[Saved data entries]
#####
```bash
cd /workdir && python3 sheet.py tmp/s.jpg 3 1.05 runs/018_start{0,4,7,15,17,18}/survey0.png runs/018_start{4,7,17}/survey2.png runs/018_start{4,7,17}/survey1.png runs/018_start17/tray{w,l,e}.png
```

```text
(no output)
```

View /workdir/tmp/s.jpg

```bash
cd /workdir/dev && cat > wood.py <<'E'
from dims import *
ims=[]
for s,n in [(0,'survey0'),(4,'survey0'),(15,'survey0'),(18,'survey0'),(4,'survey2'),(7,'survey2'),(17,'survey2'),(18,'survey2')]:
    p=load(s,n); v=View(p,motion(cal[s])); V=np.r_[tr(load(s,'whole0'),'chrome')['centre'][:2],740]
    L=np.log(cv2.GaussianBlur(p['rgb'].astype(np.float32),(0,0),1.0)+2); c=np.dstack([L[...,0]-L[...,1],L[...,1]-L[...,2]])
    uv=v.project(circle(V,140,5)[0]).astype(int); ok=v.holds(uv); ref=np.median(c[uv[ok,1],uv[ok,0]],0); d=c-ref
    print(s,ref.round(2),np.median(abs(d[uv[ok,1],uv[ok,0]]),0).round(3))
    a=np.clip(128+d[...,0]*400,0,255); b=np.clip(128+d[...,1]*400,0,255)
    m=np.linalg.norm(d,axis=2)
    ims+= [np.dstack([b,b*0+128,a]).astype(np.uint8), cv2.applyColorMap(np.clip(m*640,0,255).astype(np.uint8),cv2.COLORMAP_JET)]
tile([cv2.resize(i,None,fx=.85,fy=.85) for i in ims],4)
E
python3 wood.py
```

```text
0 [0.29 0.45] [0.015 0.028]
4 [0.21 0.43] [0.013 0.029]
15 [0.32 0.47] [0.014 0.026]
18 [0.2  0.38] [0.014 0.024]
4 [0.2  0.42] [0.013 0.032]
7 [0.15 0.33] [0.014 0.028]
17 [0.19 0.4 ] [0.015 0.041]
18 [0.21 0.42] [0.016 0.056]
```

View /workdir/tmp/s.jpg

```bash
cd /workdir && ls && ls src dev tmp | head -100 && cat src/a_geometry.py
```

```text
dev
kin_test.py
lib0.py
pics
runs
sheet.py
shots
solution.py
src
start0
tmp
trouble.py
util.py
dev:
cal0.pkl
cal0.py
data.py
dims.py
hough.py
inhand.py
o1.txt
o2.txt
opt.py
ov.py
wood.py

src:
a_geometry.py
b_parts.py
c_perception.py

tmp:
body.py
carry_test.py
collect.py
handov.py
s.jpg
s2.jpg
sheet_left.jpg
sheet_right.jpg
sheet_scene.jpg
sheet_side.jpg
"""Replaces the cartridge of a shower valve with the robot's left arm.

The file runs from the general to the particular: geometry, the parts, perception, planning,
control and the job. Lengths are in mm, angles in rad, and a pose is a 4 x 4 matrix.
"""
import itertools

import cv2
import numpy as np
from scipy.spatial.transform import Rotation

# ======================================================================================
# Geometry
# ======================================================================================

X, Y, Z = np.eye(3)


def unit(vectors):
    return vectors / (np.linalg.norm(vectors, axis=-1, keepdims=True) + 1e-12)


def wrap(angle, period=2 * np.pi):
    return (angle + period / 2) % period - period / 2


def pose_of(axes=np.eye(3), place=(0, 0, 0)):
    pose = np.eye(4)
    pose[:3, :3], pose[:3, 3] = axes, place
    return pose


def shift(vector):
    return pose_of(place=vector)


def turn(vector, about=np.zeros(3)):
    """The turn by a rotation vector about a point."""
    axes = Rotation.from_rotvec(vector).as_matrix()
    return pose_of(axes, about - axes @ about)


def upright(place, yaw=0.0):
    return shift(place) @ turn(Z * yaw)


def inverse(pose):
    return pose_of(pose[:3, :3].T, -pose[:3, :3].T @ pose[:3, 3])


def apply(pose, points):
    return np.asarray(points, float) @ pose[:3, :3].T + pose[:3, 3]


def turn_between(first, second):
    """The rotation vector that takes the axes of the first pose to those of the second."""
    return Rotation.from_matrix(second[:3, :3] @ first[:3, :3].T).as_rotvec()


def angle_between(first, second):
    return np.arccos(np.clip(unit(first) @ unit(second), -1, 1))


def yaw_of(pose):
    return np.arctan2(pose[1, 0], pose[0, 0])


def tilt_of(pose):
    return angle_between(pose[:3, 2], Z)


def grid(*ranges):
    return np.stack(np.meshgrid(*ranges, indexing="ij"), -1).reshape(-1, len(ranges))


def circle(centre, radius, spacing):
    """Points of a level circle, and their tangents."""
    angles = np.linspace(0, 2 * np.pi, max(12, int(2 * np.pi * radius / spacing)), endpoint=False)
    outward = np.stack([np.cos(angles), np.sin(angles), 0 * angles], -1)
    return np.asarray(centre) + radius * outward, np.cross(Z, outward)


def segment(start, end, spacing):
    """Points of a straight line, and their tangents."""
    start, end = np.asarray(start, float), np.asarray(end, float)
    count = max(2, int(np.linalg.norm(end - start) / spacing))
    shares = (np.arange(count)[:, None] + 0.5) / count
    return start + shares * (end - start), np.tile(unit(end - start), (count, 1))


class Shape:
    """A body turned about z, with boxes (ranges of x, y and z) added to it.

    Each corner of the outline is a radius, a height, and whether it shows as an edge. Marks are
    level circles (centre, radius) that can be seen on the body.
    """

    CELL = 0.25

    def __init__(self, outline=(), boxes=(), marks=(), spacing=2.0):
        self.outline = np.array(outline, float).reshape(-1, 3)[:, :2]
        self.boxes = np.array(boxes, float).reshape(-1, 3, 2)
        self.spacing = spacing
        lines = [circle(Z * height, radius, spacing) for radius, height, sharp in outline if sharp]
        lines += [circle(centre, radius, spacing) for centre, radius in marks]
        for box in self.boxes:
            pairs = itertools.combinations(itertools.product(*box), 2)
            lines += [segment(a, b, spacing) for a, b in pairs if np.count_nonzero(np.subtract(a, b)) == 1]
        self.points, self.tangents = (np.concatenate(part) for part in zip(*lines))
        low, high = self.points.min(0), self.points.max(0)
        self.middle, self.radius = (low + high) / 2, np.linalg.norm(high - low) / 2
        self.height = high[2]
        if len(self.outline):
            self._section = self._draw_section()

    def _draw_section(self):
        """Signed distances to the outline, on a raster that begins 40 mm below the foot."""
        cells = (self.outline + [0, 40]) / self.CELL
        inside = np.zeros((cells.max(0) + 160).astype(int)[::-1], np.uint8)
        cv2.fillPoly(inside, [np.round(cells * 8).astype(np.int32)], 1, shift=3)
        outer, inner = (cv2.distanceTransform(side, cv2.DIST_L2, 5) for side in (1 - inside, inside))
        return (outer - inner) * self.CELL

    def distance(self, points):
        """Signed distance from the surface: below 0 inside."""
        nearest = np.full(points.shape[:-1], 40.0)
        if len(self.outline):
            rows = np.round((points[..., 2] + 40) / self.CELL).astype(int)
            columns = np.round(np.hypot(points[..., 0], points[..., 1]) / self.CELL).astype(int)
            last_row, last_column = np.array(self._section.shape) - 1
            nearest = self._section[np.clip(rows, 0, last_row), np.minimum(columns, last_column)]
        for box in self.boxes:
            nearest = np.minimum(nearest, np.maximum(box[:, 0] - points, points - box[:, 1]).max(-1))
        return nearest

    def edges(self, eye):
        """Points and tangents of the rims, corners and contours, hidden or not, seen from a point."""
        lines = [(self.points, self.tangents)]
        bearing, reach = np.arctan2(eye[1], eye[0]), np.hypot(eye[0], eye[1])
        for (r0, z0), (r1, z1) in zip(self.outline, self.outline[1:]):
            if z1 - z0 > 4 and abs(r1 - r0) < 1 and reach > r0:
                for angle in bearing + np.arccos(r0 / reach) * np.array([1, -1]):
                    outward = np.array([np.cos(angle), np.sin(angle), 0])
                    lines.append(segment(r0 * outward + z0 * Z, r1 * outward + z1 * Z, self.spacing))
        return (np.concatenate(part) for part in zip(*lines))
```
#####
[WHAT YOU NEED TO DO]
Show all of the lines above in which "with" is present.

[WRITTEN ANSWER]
"""Replaces the cartridge of a shower valve with the robot's left arm.
    """A body turned about z, with boxes (ranges of x, y and z) added to it.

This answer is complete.